L’Union européenne contre les paradis fiscaux : un combat perdu d’avance ?
Le Conseil européen vient de publier sa liste noire des paradis fiscaux, en réaction au récent scandale des « Paradise Papers ». Cette enquête, menée par le Consortium international des journalistes d’investigation (ICIJ), a fourni à l’Union européenne une opportunité idéale pour remettre la question des paradis fiscaux au centre des débats. En effet, les multinationales et grandes fortunes européennes profitent des politiques d’optimisation fiscale menées par ces territoires pour contourner les taxations des pays où ils investissent. L’évasion fiscale coûte tout de même près de 1000 milliards d’euros par an à l’Union européenne. Cette liste noire a pour ambition de régulariser les pratiques fiscales à l’échelle de la planète pour pallier à ces inégalités d’imposition. Néanmoins, la lutte contre les paradis fiscaux exacerbe toutes les contradictions de l’Europe actuelle, où chaque État cherche à faire valoir ses intérêts.
Une liste noire victime d’enjeux politiques
Pierre Moscovici, l’actuel commissaire européen à la fiscalité qui a donné son nom à cette liste noire, achève un combat qu’il mène depuis déjà trois ans. En effet, l’ancien ministre des Finances français a proposé dès 2014 une liste qui faisait la synthèse des listes noires de 18 des États membres de l’Union. Jean-Claude Junker, alors récemment devenu Président de la Commission européenne, a soutenu cette liste après le dévoilement des stratégies d’optimisation fiscale luxembourgeoises («Luxleaks»), dont il a pourtant été président pendant 18 ans. Cette liste contenait alors 30 noms, mais pas celui du Luxembourg.
Après le scandale des « Panama Papers » qui éclate en avril 2016, la Commission décide voir plus grand. Elle définit un paradis fiscal selon trois critères : le manque de transparence, des pratiques fiscales déloyales et des taux d’impositions sur les bénéfices nuls. 92 juridictions comportent alors au moins un des trois critères, et figurent sur la nouvelle liste Moscovici. Parmi eux, Monaco, la Turquie, le Brésil ou encore les États-Unis, mais aucun Etat membre de l’Union européenne. Néanmoins, la Commission se heurte de nouveau aux réclamations de certains États membres. Le Royaume-Uni, qui vient de voter le Brexit, veut préserver les montages financiers des territoires qui lui sont rattachés, comme les îles Caïmans, les îles Vierges britanniques ou l’île de Man. Le Luxembourg, les Pays-Bas ou l’Irlande attirent également certaines entreprises de par leur juridiction avantageuse, et s’opposent au critère de taux zéro. Ce dernier devient alors seulement un « indicateur » et non plus un critère de définition des paradis fiscaux.
La marge de manœuvre de la liste Moscovici semble très réduite
Cette révolution politique que l’Union européenne voulait amorcer fait alors pâle figure. De nombreuses États et territoires s’engagent à suivre le « Code de conduite » rédigé par le Conseil européen, et sortent in extremis de la liste noire. Finalement, seules 17 juridictions figurent sur la liste Moscovici. On peut noter l’absence des Îles Vierges, des les Îles Caïmans, de Hong-Kong, de Singapour, et de la Chine. De plus, aucune sanction n’est pour l’instant envisagée par l’Union européenne contre ces territoires, ce qui risquerait de rendre cette liste caduque.

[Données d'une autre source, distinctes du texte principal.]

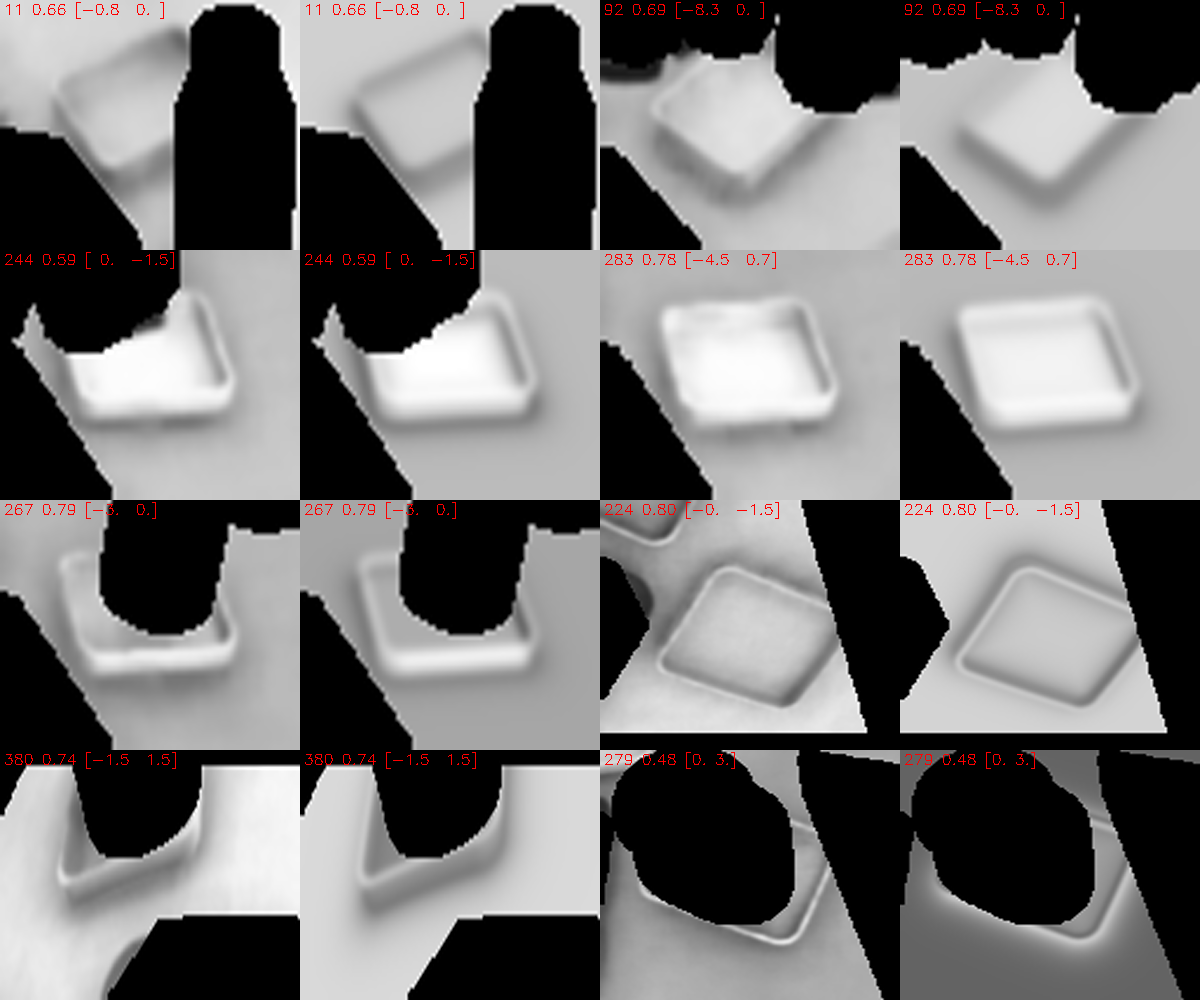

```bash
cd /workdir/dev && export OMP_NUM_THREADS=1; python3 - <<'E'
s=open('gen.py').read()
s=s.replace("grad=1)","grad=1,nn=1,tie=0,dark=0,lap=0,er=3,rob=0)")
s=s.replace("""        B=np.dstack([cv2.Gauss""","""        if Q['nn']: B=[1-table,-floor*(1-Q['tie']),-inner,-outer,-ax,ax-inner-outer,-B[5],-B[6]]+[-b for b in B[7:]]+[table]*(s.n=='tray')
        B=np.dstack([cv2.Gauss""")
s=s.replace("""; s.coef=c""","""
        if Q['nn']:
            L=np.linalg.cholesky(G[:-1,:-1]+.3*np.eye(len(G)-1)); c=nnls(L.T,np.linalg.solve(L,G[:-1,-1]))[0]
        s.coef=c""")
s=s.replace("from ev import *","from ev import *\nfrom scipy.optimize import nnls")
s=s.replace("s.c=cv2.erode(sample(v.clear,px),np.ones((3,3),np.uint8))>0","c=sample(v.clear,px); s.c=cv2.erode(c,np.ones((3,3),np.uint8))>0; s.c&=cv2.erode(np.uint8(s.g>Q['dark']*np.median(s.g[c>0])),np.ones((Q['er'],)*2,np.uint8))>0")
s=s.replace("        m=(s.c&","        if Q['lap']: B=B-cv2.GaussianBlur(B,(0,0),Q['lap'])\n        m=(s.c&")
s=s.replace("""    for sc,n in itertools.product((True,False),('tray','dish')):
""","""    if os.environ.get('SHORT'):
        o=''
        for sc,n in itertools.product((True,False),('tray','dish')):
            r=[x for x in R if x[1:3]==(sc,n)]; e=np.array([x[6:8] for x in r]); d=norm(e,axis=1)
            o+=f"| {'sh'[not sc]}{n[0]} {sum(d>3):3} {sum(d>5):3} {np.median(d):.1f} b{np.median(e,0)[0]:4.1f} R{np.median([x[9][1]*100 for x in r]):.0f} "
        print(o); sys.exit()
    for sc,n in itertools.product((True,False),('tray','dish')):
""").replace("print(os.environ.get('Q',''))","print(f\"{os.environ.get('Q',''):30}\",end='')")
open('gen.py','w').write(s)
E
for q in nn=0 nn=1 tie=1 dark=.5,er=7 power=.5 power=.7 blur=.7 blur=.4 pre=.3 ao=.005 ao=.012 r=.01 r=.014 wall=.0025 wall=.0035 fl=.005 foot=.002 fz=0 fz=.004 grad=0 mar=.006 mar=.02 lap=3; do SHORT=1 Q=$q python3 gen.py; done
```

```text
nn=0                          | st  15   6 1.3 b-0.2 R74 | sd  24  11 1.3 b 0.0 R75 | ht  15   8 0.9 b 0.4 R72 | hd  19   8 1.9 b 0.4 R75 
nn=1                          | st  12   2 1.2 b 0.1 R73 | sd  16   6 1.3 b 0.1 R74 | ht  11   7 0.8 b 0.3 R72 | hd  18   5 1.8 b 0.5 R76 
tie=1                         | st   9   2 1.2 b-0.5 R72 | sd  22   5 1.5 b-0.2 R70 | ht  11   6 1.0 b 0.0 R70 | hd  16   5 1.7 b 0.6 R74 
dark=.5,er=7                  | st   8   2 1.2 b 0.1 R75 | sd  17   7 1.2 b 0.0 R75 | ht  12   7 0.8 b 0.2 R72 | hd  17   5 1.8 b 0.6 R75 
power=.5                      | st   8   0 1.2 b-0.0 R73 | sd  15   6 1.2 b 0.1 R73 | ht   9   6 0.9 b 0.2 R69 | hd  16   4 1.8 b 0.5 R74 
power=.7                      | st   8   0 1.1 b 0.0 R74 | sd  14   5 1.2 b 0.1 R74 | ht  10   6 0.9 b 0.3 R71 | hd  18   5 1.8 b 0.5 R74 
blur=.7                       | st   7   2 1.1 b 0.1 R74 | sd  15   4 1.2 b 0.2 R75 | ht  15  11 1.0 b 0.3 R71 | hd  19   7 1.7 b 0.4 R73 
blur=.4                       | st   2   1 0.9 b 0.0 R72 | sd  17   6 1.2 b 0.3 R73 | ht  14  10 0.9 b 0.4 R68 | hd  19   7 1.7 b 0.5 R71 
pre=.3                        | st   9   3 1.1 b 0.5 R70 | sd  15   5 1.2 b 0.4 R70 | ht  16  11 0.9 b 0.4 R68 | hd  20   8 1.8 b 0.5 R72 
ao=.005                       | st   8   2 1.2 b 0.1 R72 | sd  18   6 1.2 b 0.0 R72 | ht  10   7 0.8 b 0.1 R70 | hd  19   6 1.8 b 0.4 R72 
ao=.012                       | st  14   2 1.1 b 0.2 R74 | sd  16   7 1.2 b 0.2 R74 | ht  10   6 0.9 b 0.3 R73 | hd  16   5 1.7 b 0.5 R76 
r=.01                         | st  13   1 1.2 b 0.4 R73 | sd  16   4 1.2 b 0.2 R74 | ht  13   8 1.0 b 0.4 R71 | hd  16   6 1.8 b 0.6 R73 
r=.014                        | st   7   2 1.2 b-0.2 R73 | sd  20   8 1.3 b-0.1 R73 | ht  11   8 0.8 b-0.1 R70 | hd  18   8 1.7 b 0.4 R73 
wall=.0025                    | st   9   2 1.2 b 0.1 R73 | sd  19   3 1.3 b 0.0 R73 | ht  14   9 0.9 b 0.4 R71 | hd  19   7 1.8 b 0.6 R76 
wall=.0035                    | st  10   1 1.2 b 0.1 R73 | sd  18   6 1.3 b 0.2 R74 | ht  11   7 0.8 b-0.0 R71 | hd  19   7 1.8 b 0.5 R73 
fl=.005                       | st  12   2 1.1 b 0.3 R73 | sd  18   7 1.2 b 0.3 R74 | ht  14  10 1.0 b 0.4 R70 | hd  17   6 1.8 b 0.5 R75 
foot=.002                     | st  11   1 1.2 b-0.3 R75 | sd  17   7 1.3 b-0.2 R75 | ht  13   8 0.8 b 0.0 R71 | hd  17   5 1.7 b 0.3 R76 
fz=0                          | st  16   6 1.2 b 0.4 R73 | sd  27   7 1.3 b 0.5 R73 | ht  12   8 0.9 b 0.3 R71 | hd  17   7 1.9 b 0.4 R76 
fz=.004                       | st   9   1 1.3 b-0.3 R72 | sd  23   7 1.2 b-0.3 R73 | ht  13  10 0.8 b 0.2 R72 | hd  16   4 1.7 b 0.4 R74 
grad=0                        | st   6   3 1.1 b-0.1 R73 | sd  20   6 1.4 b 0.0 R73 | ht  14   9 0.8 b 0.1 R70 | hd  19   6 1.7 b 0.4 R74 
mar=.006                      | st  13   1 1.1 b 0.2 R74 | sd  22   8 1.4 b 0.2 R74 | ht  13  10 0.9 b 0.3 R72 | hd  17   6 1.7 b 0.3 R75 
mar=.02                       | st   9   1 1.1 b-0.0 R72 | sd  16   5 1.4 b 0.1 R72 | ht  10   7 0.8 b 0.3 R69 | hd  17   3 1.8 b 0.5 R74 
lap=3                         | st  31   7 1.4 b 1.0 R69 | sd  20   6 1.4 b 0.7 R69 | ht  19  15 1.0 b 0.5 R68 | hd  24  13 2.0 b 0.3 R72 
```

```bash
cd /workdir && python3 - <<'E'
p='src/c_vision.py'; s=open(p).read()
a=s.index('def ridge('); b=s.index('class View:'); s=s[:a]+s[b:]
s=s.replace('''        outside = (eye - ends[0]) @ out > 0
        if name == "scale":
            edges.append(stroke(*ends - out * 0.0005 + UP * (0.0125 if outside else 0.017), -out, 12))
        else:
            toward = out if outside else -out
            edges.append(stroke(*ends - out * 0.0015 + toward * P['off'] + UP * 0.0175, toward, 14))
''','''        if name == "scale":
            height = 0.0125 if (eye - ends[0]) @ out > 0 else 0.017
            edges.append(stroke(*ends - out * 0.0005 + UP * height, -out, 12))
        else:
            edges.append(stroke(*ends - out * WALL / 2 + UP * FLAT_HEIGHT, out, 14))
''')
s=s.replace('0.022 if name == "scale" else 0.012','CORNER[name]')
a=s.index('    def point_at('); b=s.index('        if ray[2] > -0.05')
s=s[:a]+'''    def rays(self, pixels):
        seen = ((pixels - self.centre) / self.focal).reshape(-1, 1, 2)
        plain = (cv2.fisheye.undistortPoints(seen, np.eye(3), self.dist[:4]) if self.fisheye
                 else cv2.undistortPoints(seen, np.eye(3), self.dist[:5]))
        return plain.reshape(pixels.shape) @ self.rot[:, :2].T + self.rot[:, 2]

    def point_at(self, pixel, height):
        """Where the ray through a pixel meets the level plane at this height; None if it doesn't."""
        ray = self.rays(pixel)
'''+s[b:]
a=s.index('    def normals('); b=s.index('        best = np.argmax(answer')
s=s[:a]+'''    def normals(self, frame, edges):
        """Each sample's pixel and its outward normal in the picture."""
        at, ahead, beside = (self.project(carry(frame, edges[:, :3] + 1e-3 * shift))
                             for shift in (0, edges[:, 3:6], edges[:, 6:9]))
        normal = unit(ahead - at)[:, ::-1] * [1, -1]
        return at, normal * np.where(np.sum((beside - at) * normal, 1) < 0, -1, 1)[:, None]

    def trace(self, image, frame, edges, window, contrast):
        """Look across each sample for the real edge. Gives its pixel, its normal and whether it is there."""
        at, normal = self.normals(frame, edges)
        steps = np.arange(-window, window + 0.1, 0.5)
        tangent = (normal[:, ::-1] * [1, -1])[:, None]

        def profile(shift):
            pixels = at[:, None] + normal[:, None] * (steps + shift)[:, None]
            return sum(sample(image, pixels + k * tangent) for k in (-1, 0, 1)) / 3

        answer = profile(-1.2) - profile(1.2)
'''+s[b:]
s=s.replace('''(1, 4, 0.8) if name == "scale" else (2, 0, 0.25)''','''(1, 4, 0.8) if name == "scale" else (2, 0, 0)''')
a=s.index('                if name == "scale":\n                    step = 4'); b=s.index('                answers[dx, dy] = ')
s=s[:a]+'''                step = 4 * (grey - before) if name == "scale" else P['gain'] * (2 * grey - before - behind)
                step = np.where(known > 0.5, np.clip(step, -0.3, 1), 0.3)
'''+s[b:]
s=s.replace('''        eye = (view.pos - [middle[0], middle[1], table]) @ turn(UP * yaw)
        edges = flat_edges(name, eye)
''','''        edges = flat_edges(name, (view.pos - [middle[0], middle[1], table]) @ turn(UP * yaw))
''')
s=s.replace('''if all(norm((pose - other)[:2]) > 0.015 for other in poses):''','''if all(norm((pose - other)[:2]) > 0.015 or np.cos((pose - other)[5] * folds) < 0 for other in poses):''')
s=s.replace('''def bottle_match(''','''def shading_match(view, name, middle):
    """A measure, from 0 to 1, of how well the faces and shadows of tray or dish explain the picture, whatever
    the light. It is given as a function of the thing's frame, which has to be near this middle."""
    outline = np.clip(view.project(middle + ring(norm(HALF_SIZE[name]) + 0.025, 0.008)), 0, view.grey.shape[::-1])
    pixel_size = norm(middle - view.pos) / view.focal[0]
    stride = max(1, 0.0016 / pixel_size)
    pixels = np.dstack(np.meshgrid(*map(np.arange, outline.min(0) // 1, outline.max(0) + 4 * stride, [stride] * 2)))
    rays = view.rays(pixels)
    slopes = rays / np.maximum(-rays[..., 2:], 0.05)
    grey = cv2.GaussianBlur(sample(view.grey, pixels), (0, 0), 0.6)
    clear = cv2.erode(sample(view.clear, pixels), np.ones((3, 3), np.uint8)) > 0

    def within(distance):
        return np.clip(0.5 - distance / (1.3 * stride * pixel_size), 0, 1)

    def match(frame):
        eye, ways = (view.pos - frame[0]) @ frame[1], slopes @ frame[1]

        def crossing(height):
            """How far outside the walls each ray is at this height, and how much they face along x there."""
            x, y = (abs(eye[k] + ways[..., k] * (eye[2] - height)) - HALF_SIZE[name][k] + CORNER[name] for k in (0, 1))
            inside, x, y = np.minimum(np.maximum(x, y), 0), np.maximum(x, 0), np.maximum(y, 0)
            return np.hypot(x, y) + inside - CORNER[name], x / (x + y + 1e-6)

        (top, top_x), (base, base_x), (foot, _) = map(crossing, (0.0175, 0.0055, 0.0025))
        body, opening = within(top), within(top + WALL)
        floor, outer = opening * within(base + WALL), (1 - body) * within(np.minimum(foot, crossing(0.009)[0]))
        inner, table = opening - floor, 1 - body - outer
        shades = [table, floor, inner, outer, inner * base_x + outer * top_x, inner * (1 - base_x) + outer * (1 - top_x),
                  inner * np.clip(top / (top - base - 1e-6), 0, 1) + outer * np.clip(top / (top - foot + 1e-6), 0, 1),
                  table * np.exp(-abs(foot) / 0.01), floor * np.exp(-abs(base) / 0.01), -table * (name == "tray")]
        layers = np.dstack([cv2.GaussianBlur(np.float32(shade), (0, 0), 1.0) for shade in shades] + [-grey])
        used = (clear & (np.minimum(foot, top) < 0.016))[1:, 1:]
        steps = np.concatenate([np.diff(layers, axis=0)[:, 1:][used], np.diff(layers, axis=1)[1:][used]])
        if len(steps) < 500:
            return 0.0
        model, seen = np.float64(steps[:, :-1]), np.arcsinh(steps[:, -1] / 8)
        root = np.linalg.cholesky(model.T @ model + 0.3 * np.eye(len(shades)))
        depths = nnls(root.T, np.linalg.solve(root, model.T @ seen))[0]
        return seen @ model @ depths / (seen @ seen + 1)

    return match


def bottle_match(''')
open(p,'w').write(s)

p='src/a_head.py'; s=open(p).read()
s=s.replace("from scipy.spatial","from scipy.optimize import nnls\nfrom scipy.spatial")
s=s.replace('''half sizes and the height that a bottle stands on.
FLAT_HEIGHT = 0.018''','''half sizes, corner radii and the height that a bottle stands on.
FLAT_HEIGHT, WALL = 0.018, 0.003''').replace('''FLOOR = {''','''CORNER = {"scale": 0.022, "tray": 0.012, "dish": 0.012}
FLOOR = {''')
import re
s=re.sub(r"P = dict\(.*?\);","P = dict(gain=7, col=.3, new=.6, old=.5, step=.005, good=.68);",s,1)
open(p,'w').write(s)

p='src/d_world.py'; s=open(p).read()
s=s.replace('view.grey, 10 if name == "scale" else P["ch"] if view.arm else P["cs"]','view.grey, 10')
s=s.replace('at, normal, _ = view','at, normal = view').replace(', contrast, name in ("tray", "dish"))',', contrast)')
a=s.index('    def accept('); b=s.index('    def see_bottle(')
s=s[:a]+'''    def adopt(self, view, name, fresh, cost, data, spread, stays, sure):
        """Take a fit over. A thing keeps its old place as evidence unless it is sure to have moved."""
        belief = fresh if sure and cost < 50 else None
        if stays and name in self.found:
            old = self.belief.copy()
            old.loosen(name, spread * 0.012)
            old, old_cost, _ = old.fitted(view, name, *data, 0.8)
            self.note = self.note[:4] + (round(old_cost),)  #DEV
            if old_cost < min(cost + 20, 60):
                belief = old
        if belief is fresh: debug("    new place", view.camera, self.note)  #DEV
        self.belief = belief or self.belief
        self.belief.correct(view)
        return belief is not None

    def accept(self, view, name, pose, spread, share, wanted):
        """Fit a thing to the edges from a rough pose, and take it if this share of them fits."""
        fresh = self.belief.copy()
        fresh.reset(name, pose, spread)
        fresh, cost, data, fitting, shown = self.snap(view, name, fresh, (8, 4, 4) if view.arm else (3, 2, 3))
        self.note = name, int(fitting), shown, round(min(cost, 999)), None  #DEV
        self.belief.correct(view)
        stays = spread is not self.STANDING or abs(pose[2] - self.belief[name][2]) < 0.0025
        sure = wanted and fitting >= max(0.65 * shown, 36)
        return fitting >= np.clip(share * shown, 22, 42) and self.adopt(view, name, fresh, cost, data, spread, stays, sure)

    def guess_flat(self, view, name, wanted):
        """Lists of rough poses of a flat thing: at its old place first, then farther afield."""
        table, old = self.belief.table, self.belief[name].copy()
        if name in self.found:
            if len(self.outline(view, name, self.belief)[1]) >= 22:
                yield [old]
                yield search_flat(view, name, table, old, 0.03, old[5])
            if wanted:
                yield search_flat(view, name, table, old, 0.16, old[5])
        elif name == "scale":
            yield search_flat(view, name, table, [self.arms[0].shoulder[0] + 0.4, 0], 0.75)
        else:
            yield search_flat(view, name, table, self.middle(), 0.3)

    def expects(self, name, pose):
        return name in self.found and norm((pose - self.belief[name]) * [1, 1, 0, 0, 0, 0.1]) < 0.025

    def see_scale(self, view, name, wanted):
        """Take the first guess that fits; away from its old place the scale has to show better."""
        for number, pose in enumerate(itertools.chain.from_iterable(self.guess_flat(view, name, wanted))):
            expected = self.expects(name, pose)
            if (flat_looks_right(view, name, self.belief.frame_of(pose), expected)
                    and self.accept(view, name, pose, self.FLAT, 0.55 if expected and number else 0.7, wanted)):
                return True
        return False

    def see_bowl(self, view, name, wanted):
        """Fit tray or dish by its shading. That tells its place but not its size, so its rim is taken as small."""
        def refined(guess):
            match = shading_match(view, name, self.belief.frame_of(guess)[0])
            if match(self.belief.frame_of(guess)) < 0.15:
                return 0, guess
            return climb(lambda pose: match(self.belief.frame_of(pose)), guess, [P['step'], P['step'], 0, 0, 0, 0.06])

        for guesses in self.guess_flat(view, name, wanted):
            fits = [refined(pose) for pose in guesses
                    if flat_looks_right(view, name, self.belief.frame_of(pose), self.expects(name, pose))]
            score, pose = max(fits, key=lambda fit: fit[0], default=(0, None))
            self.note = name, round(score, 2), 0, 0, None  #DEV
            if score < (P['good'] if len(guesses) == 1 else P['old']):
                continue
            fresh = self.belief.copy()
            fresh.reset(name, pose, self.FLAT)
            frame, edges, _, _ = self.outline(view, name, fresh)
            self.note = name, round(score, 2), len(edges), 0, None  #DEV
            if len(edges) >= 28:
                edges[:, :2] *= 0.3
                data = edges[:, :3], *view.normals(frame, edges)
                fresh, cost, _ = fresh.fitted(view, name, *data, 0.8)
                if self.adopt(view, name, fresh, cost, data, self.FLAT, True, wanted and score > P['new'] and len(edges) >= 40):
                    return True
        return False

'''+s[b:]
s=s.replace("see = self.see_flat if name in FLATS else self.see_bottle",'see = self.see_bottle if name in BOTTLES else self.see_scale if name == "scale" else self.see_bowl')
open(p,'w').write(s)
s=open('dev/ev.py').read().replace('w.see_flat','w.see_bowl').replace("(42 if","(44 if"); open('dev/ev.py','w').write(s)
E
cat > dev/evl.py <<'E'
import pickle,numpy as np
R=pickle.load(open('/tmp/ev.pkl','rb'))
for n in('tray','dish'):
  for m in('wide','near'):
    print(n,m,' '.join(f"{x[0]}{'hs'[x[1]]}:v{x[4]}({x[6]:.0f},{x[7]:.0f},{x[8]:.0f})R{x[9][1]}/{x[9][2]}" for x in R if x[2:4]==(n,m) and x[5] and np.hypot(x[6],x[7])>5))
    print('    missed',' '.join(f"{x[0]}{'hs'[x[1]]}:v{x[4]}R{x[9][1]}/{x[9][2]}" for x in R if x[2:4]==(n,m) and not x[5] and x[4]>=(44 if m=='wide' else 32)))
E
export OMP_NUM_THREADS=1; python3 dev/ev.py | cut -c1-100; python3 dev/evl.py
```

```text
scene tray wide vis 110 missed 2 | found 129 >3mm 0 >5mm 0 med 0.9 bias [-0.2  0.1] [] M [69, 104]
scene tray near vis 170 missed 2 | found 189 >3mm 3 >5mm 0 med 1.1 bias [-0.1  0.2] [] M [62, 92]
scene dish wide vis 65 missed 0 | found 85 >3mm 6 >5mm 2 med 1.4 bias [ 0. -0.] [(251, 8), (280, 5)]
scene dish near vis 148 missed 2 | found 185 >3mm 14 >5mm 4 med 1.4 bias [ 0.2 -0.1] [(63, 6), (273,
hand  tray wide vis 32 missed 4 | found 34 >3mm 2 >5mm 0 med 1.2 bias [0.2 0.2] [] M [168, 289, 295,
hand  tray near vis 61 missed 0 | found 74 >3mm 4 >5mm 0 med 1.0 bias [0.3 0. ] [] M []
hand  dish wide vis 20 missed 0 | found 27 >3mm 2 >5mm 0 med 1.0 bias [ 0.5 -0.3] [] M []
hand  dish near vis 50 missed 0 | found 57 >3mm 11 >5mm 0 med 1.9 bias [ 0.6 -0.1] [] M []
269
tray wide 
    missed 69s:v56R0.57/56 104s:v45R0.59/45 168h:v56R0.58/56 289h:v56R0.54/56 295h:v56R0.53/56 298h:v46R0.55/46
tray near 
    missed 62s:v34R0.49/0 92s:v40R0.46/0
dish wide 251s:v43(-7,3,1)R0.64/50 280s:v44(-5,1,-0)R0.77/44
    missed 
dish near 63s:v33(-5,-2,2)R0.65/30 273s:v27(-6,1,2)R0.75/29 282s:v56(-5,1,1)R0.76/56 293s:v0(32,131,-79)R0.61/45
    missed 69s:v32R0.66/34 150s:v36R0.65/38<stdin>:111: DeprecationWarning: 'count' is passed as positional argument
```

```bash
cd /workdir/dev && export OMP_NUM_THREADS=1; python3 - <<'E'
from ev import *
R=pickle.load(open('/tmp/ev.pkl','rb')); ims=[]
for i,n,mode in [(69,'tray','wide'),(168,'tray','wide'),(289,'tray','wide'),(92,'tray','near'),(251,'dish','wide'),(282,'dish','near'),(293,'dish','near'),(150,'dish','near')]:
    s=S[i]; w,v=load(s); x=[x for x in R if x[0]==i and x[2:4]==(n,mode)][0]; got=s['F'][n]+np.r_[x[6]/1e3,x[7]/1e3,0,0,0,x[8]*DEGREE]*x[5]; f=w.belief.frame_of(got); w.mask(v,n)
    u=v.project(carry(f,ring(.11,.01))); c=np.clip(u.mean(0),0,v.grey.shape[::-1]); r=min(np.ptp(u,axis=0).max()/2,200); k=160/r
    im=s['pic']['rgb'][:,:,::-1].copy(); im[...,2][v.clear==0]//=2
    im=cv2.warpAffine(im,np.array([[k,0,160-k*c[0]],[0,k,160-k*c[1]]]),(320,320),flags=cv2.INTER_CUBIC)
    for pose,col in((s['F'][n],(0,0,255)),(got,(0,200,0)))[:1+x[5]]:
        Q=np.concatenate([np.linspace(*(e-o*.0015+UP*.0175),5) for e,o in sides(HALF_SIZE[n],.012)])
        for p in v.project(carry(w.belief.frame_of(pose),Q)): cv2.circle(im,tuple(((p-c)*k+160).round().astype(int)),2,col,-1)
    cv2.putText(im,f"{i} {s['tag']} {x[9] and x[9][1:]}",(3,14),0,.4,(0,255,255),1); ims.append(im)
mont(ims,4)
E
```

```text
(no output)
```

Enfin, il existe déjà plusieurs autres listes du même type, publiées par d’autres organisations. L’OCDE a par exemple publié sa propre liste en 2009, en réaction à la crise des subprimes : 4 pays étaient sur liste noire (Costa Rica, Malaisie, Philippines et Uruguay) et 38 pays sur liste grise. Aujourd’hui, seule la République de Trinité-et-Tobago figure sur la liste noire, bien que les problèmes de juridiction fiscale semblent loin d’être réglés.
Il est encore trop tôt pour statuer de l’efficacité de la liste Moscovici, mais les défis qu’elle va devoir relever sont majeurs. Avec cette liste, l’Union européenne peut soit s’affirmer comme une entité politique de premier rang et moteur d’un nouveau cadre économique mondial, soit rappeler au reste du monde ses difficultés à rassembler ses États membres autour d’un projet commun. Dans le même temps, les paradis fiscaux continuent d’adapter leurs juridictions pour s’assurer de rester dans la légalité. Le récent scandale des « Paradise Papers » a marqué l’opinion publique de par le dévoilement d’activités considérées comme « légales ». Si des montages financiers tels que ceux découverts le mois dernier sont autorisés, il semblerait qu’il faille revoir tout notre système économique, et non pas seulement celui de certains territoires. Pour l’instant, les paradis fiscaux semblent encore loin de disparaître.